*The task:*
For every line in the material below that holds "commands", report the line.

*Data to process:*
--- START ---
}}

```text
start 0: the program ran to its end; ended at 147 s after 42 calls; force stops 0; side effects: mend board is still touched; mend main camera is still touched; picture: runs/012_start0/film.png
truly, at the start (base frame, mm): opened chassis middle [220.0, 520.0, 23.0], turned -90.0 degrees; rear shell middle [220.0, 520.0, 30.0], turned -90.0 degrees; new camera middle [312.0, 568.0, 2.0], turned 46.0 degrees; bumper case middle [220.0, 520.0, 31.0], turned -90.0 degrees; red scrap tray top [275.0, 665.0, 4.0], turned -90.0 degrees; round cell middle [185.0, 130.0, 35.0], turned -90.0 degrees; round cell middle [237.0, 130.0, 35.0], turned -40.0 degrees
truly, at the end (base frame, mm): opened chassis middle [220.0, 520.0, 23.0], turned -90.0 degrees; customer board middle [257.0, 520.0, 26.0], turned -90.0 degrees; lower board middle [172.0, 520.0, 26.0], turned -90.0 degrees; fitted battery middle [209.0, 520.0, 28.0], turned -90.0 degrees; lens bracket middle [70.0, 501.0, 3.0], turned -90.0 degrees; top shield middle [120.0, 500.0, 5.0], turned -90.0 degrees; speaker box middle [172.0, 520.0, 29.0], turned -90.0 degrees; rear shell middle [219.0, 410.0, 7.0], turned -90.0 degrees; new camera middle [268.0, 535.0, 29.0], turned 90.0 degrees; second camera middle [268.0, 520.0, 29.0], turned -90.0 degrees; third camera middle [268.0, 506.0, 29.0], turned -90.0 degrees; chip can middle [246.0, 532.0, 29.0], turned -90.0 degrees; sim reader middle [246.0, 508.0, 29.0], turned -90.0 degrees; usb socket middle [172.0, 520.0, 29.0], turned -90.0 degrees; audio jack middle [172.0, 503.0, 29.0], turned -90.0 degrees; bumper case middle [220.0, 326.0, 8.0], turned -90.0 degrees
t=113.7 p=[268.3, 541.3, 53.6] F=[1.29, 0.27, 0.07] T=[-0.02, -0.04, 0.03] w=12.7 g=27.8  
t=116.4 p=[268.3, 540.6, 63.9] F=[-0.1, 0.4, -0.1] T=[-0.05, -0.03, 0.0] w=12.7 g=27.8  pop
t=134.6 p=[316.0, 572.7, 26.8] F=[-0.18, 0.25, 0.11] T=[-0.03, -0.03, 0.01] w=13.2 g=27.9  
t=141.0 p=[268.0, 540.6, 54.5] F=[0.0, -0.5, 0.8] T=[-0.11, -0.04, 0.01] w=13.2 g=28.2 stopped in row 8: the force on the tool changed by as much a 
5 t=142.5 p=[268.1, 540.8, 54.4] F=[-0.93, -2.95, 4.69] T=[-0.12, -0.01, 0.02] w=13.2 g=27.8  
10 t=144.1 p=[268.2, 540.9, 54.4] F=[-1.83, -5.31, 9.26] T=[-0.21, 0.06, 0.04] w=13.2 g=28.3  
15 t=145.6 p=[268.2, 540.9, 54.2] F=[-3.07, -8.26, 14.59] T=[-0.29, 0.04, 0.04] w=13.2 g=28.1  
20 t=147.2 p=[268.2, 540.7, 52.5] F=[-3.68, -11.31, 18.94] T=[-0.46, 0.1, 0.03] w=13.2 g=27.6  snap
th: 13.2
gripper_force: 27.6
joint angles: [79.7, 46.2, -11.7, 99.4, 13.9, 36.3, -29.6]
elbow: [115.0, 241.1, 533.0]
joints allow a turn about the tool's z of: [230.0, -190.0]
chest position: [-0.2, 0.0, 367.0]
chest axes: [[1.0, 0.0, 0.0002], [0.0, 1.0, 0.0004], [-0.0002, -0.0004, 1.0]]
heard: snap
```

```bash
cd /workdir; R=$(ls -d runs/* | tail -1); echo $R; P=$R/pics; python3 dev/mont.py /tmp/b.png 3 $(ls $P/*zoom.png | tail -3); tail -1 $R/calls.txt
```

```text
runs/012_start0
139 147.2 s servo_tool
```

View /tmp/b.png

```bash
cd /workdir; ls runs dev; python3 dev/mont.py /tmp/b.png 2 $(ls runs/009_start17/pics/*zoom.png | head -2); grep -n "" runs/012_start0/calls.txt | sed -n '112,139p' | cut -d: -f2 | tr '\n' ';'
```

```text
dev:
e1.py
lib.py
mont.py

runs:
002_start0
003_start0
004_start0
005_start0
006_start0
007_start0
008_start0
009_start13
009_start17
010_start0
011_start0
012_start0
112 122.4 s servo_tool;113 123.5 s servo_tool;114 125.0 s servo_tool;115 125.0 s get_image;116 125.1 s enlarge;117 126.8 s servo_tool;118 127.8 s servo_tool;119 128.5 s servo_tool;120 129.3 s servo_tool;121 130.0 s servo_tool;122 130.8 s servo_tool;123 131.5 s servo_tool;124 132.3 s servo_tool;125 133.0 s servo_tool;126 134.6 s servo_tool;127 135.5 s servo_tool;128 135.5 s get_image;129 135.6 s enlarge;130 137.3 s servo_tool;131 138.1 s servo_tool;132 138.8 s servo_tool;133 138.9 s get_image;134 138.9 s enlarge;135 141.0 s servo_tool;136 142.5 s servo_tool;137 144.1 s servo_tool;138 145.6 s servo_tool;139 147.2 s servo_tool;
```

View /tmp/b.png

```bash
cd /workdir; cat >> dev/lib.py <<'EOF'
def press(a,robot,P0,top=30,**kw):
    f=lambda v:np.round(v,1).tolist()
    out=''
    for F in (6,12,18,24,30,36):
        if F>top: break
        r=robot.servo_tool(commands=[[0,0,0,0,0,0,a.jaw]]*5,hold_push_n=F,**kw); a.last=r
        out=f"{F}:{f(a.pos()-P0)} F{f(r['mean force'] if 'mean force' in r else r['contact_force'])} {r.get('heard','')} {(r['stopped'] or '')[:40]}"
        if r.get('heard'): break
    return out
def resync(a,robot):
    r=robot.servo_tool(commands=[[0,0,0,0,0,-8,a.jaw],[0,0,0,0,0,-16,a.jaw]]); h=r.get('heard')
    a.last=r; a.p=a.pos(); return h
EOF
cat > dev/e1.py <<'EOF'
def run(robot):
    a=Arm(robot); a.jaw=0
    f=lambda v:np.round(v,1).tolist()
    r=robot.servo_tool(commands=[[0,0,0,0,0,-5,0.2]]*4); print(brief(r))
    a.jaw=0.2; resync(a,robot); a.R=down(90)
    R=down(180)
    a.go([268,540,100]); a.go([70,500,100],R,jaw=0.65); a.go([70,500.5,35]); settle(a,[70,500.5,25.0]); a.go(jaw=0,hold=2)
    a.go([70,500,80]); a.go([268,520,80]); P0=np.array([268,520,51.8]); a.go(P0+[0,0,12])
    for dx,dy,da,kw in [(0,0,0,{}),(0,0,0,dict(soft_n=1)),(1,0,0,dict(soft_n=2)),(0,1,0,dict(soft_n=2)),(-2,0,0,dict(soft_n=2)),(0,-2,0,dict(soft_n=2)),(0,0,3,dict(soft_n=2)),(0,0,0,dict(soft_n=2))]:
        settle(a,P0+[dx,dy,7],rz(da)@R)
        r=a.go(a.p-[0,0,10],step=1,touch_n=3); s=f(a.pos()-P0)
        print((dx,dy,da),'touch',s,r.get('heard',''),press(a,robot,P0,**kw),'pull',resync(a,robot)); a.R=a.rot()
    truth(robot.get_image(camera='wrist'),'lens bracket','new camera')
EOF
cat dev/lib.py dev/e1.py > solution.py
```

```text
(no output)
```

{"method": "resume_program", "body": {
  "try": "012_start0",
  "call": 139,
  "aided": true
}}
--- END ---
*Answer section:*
        r=robot.servo_tool(commands=[[0,0,0,0,0,0,a.jaw]]*5,hold_push_n=F,**kw); a.last=r
    r=robot.servo_tool(commands=[[0,0,0,0,0,-8,a.jaw],[0,0,0,0,0,-16,a.jaw]]); h=r.get('heard')
    r=robot.servo_tool(commands=[[0,0,0,0,0,-5,0.2]]*4); print(brief(r))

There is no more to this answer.